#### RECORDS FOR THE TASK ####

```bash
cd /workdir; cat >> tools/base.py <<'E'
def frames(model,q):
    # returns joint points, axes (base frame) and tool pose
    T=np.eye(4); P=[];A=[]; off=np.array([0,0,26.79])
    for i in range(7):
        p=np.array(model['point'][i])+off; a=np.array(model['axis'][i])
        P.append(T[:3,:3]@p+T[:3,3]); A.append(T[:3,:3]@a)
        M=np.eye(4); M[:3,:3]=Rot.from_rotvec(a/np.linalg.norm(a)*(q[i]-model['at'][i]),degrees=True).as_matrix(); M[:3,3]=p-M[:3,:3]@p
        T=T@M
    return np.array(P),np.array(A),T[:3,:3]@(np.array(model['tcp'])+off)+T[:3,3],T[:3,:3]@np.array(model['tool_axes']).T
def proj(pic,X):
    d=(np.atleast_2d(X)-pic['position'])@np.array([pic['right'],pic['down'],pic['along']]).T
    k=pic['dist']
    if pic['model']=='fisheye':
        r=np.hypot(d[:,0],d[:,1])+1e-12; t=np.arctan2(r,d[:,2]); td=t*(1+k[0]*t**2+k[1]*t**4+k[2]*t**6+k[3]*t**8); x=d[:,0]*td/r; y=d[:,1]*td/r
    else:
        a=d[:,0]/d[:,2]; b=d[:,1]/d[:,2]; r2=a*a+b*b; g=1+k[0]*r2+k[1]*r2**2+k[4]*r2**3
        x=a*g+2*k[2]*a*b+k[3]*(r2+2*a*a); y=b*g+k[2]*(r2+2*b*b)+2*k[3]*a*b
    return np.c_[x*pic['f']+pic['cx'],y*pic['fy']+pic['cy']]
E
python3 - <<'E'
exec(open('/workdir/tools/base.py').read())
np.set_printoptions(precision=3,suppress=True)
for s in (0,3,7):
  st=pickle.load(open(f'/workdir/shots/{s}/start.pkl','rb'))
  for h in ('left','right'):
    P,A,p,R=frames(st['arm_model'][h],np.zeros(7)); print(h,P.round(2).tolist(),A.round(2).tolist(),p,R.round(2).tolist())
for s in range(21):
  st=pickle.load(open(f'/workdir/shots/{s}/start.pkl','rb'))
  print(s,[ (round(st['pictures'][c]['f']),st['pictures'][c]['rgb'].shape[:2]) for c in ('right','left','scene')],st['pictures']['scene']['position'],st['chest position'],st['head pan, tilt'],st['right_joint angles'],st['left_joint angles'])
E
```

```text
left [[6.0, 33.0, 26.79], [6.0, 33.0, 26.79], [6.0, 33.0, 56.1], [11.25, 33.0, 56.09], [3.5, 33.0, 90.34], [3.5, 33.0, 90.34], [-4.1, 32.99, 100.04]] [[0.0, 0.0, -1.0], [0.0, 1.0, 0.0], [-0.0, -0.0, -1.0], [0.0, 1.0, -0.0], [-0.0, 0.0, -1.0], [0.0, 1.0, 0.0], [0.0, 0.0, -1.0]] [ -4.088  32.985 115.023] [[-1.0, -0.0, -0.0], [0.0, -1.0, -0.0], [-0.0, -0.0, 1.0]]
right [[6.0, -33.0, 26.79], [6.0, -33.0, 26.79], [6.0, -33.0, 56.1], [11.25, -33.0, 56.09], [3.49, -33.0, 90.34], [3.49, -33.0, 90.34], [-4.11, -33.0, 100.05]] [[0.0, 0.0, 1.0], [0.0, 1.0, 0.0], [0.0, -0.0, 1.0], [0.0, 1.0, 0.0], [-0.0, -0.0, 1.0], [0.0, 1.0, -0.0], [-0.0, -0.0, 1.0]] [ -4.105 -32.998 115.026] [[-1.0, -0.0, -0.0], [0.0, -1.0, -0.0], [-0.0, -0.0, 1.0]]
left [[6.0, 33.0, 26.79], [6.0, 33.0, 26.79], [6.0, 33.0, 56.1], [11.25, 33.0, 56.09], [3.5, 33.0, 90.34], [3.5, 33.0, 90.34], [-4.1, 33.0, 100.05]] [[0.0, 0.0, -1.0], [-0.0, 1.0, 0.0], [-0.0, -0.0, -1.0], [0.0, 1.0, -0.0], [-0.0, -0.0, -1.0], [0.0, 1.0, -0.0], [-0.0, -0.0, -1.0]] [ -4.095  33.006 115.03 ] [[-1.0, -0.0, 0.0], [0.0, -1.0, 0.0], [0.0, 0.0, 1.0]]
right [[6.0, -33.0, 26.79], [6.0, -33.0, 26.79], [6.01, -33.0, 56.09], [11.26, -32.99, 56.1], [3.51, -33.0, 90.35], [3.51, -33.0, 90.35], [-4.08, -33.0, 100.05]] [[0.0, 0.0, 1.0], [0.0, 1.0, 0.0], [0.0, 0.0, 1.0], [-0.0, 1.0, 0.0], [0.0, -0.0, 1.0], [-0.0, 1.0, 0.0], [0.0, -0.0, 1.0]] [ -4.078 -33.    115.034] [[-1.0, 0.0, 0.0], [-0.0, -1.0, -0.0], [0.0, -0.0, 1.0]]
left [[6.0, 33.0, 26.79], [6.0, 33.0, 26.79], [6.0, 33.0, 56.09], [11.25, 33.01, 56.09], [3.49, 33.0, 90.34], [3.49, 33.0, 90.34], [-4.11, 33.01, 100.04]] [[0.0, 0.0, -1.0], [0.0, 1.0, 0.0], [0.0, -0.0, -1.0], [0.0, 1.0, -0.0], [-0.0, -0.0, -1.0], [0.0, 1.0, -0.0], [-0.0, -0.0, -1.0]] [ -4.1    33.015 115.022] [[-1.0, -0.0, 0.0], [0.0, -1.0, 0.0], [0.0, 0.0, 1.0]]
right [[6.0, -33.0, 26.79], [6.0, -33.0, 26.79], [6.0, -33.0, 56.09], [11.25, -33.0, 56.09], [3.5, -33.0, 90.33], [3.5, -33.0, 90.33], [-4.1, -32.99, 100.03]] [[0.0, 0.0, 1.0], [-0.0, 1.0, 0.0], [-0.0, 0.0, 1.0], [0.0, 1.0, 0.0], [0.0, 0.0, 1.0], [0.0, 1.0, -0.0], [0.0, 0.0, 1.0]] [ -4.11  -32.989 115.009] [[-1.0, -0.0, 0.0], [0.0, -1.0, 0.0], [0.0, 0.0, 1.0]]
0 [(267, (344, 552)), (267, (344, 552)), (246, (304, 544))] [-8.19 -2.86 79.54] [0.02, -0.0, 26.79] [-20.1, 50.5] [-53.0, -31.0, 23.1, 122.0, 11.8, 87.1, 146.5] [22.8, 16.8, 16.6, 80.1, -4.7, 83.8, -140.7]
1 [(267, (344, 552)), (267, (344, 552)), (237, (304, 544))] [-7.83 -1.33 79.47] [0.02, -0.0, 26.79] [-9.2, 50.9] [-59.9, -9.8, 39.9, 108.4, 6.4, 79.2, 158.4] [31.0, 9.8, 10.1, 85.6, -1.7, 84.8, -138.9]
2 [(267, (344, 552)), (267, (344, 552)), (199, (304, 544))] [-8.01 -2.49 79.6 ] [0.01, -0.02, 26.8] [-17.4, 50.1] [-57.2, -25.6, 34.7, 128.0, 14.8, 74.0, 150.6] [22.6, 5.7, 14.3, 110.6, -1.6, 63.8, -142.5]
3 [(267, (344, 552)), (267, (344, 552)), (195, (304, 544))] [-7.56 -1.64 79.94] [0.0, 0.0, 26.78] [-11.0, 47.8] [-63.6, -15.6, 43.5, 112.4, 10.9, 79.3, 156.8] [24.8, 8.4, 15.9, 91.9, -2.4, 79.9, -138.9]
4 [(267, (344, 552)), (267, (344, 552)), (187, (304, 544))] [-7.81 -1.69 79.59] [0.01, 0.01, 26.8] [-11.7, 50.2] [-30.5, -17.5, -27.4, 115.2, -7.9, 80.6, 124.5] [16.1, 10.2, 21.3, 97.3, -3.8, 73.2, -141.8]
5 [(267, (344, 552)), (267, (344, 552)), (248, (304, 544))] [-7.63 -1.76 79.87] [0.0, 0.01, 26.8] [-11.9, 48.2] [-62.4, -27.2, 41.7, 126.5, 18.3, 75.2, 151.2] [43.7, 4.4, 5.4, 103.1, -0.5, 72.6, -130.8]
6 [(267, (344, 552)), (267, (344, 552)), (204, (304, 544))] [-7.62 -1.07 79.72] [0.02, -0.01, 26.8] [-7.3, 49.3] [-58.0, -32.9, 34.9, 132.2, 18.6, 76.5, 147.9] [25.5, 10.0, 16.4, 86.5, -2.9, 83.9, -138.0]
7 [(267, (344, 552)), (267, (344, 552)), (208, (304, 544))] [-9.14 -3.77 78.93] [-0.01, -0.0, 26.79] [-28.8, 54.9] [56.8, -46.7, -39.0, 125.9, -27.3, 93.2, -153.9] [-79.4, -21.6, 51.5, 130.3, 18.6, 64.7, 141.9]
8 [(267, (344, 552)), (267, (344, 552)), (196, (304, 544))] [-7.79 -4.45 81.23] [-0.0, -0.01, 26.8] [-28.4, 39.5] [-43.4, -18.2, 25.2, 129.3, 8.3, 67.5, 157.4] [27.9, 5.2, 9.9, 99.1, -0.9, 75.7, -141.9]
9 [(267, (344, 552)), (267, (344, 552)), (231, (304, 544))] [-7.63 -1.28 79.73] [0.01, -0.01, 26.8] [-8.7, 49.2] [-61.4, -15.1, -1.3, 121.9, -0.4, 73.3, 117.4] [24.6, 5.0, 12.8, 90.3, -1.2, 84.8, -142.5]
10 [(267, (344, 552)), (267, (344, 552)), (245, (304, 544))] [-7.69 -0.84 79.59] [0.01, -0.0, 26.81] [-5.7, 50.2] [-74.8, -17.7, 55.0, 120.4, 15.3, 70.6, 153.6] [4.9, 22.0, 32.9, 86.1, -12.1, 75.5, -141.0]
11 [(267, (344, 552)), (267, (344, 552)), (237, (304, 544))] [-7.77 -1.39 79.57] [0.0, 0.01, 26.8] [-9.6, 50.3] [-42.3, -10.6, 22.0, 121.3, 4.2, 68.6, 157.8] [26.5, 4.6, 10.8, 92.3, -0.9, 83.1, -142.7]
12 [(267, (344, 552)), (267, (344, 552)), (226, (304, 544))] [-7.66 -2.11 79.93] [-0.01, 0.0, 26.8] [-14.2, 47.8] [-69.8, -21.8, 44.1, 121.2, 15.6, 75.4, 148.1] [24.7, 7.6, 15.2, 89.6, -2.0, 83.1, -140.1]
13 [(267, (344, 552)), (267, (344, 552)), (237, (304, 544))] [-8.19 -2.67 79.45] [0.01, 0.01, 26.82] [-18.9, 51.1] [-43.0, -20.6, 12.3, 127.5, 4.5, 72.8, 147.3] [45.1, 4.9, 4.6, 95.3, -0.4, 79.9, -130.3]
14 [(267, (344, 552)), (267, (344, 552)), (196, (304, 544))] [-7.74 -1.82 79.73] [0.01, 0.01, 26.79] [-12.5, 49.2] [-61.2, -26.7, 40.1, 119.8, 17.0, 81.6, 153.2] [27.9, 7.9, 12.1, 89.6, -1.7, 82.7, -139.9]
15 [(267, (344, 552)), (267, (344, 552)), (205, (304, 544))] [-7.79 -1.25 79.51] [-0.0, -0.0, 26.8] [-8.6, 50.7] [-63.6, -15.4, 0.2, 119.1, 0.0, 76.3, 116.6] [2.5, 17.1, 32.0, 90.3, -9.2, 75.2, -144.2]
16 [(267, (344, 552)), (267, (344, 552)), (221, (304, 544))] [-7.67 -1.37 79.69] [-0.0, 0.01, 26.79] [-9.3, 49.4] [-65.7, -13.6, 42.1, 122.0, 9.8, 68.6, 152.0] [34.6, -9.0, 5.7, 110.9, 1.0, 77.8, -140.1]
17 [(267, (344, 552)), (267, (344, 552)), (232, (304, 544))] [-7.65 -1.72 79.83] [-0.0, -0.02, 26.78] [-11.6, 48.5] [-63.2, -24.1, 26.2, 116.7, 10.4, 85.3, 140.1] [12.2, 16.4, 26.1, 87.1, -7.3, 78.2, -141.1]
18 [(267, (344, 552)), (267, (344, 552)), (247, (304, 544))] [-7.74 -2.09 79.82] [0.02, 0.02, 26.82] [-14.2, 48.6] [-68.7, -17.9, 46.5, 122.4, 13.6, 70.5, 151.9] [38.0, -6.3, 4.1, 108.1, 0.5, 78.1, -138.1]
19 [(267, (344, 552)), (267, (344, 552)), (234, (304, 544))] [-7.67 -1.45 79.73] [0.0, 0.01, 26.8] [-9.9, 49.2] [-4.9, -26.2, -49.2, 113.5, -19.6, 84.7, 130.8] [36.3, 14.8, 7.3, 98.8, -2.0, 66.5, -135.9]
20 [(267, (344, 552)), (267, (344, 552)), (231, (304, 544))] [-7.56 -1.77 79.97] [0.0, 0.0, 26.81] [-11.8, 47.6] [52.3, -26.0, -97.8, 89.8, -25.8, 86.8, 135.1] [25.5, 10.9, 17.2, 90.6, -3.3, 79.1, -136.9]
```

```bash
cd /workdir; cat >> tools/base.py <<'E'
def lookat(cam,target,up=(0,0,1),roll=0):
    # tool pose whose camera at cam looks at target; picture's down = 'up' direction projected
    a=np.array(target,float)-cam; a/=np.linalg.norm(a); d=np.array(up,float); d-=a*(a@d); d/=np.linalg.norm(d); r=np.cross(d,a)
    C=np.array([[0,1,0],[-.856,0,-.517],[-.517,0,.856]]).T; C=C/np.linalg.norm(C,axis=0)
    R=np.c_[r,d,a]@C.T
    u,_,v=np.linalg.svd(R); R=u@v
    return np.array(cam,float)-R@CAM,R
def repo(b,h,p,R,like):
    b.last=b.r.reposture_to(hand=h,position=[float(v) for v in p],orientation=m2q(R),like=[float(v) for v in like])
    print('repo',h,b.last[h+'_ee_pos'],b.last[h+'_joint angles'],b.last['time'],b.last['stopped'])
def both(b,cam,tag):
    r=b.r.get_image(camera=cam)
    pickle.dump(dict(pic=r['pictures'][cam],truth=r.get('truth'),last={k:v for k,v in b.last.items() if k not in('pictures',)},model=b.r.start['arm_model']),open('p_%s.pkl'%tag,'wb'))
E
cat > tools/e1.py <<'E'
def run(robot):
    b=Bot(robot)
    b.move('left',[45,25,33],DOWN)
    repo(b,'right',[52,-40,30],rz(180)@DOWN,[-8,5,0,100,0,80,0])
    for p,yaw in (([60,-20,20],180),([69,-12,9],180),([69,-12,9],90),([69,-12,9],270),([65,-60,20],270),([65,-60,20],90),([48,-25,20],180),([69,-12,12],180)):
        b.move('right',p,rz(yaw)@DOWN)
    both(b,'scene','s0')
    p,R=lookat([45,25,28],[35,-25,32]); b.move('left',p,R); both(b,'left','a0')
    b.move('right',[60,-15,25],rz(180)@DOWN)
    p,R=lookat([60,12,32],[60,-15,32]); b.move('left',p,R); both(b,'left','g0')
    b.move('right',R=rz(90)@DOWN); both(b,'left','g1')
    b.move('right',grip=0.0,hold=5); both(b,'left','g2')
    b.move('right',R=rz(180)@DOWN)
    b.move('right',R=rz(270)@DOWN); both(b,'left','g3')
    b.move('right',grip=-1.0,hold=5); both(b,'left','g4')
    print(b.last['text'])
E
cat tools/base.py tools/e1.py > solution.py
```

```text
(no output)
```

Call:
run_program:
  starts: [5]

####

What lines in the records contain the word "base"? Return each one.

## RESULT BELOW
cd /workdir; cat >> tools/base.py <<'E'
    # returns joint points, axes (base frame) and tool pose
exec(open('/workdir/tools/base.py').read())
cd /workdir; cat >> tools/base.py <<'E'
cat tools/base.py tools/e1.py > solution.py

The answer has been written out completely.